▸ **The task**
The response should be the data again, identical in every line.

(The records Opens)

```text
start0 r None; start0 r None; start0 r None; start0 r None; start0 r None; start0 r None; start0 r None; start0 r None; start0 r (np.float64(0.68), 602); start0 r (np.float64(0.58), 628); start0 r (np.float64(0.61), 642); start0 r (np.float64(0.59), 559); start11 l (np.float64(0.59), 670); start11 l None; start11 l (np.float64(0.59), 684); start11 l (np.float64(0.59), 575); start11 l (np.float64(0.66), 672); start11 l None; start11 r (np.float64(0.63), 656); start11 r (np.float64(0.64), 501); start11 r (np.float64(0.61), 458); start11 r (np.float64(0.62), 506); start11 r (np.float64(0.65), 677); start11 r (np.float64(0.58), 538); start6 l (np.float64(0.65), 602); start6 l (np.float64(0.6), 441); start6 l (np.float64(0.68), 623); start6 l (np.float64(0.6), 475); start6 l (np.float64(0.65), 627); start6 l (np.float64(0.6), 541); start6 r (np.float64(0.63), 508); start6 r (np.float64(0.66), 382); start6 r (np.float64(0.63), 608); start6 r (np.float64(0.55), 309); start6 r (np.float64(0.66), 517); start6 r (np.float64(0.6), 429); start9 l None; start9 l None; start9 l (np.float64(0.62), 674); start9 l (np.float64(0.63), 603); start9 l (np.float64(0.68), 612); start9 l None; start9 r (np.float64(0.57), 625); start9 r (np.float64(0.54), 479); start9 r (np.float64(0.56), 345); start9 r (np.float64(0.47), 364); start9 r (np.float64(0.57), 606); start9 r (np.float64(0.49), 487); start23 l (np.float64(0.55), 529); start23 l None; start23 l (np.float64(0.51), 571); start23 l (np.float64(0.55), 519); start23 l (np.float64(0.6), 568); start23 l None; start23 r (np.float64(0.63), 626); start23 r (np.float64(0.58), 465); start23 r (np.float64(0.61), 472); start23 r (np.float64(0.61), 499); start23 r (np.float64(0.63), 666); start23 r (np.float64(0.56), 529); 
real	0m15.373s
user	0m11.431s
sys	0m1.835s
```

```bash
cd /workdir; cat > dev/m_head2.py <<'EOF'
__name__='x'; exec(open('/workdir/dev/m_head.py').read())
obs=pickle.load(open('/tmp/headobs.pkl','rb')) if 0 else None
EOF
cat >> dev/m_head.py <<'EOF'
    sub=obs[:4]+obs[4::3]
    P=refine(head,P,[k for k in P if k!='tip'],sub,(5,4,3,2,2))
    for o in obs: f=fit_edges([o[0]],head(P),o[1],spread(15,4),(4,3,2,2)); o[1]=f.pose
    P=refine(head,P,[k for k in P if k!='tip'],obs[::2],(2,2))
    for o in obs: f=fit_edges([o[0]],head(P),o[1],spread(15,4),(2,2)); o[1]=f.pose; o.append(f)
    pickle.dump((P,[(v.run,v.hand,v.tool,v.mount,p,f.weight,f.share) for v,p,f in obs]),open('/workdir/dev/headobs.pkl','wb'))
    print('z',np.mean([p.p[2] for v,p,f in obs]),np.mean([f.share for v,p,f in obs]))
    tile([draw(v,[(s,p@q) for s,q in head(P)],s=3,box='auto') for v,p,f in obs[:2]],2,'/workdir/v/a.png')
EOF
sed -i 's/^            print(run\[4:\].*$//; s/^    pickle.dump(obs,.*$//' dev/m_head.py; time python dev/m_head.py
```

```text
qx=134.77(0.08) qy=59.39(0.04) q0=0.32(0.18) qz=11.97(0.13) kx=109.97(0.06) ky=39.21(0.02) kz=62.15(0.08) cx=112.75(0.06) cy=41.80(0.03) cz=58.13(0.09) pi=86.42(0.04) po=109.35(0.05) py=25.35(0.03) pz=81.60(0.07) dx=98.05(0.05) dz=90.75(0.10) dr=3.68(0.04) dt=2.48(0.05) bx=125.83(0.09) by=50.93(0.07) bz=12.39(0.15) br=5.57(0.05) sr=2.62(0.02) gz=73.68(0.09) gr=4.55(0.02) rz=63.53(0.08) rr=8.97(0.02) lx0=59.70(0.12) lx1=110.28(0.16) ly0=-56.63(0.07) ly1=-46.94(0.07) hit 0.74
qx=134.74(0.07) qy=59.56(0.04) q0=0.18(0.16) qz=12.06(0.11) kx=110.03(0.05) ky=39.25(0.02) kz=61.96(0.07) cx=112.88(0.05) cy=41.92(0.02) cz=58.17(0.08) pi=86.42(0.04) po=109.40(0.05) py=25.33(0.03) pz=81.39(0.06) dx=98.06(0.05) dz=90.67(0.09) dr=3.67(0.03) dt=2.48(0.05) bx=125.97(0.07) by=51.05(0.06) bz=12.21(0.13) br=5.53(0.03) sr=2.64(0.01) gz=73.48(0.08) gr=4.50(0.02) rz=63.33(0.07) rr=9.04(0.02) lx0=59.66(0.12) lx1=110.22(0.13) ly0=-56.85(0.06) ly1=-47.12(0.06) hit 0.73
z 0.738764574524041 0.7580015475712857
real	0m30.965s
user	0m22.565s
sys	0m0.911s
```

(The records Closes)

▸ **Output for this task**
```text
start0 r None; start0 r None; start0 r None; start0 r None; start0 r None; start0 r None; start0 r None; start0 r None; start0 r (np.float64(0.68), 602); start0 r (np.float64(0.58), 628); start0 r (np.float64(0.61), 642); start0 r (np.float64(0.59), 559); start11 l (np.float64(0.59), 670); start11 l None; start11 l (np.float64(0.59), 684); start11 l (np.float64(0.59), 575); start11 l (np.float64(0.66), 672); start11 l None; start11 r (np.float64(0.63), 656); start11 r (np.float64(0.64), 501); start11 r (np.float64(0.61), 458); start11 r (np.float64(0.62), 506); start11 r (np.float64(0.65), 677); start11 r (np.float64(0.58), 538); start6 l (np.float64(0.65), 602); start6 l (np.float64(0.6), 441); start6 l (np.float64(0.68), 623); start6 l (np.float64(0.6), 475); start6 l (np.float64(0.65), 627); start6 l (np.float64(0.6), 541); start6 r (np.float64(0.63), 508); start6 r (np.float64(0.66), 382); start6 r (np.float64(0.63), 608); start6 r (np.float64(0.55), 309); start6 r (np.float64(0.66), 517); start6 r (np.float64(0.6), 429); start9 l None; start9 l None; start9 l (np.float64(0.62), 674); start9 l (np.float64(0.63), 603); start9 l (np.float64(0.68), 612); start9 l None; start9 r (np.float64(0.57), 625); start9 r (np.float64(0.54), 479); start9 r (np.float64(0.56), 345); start9 r (np.float64(0.47), 364); start9 r (np.float64(0.57), 606); start9 r (np.float64(0.49), 487); start23 l (np.float64(0.55), 529); start23 l None; start23 l (np.float64(0.51), 571); start23 l (np.float64(0.55), 519); start23 l (np.float64(0.6), 568); start23 l None; start23 r (np.float64(0.63), 626); start23 r (np.float64(0.58), 465); start23 r (np.float64(0.61), 472); start23 r (np.float64(0.61), 499); start23 r (np.float64(0.63), 666); start23 r (np.float64(0.56), 529); 
real	0m15.373s
user	0m11.431s
sys	0m1.835s
```

```bash
cd /workdir; cat > dev/m_head2.py <<'EOF'
__name__='x'; exec(open('/workdir/dev/m_head.py').read())
obs=pickle.load(open('/tmp/headobs.pkl','rb')) if 0 else None
EOF
cat >> dev/m_head.py <<'EOF'
    sub=obs[:4]+obs[4::3]
    P=refine(head,P,[k for k in P if k!='tip'],sub,(5,4,3,2,2))
    for o in obs: f=fit_edges([o[0]],head(P),o[1],spread(15,4),(4,3,2,2)); o[1]=f.pose
    P=refine(head,P,[k for k in P if k!='tip'],obs[::2],(2,2))
    for o in obs: f=fit_edges([o[0]],head(P),o[1],spread(15,4),(2,2)); o[1]=f.pose; o.append(f)
    pickle.dump((P,[(v.run,v.hand,v.tool,v.mount,p,f.weight,f.share) for v,p,f in obs]),open('/workdir/dev/headobs.pkl','wb'))
    print('z',np.mean([p.p[2] for v,p,f in obs]),np.mean([f.share for v,p,f in obs]))
    tile([draw(v,[(s,p@q) for s,q in head(P)],s=3,box='auto') for v,p,f in obs[:2]],2,'/workdir/v/a.png')
EOF
sed -i 's/^            print(run\[4:\].*$//; s/^    pickle.dump(obs,.*$//' dev/m_head.py; time python dev/m_head.py
```

```text
qx=134.77(0.08) qy=59.39(0.04) q0=0.32(0.18) qz=11.97(0.13) kx=109.97(0.06) ky=39.21(0.02) kz=62.15(0.08) cx=112.75(0.06) cy=41.80(0.03) cz=58.13(0.09) pi=86.42(0.04) po=109.35(0.05) py=25.35(0.03) pz=81.60(0.07) dx=98.05(0.05) dz=90.75(0.10) dr=3.68(0.04) dt=2.48(0.05) bx=125.83(0.09) by=50.93(0.07) bz=12.39(0.15) br=5.57(0.05) sr=2.62(0.02) gz=73.68(0.09) gr=4.55(0.02) rz=63.53(0.08) rr=8.97(0.02) lx0=59.70(0.12) lx1=110.28(0.16) ly0=-56.63(0.07) ly1=-46.94(0.07) hit 0.74
qx=134.74(0.07) qy=59.56(0.04) q0=0.18(0.16) qz=12.06(0.11) kx=110.03(0.05) ky=39.25(0.02) kz=61.96(0.07) cx=112.88(0.05) cy=41.92(0.02) cz=58.17(0.08) pi=86.42(0.04) po=109.40(0.05) py=25.33(0.03) pz=81.39(0.06) dx=98.06(0.05) dz=90.67(0.09) dr=3.67(0.03) dt=2.48(0.05) bx=125.97(0.07) by=51.05(0.06) bz=12.21(0.13) br=5.53(0.03) sr=2.64(0.01) gz=73.48(0.08) gr=4.50(0.02) rz=63.33(0.07) rr=9.04(0.02) lx0=59.66(0.12) lx1=110.22(0.13) ly0=-56.85(0.06) ly1=-47.12(0.06) hit 0.73
z 0.738764574524041 0.7580015475712857
real	0m30.965s
user	0m22.565s
sys	0m0.911s
```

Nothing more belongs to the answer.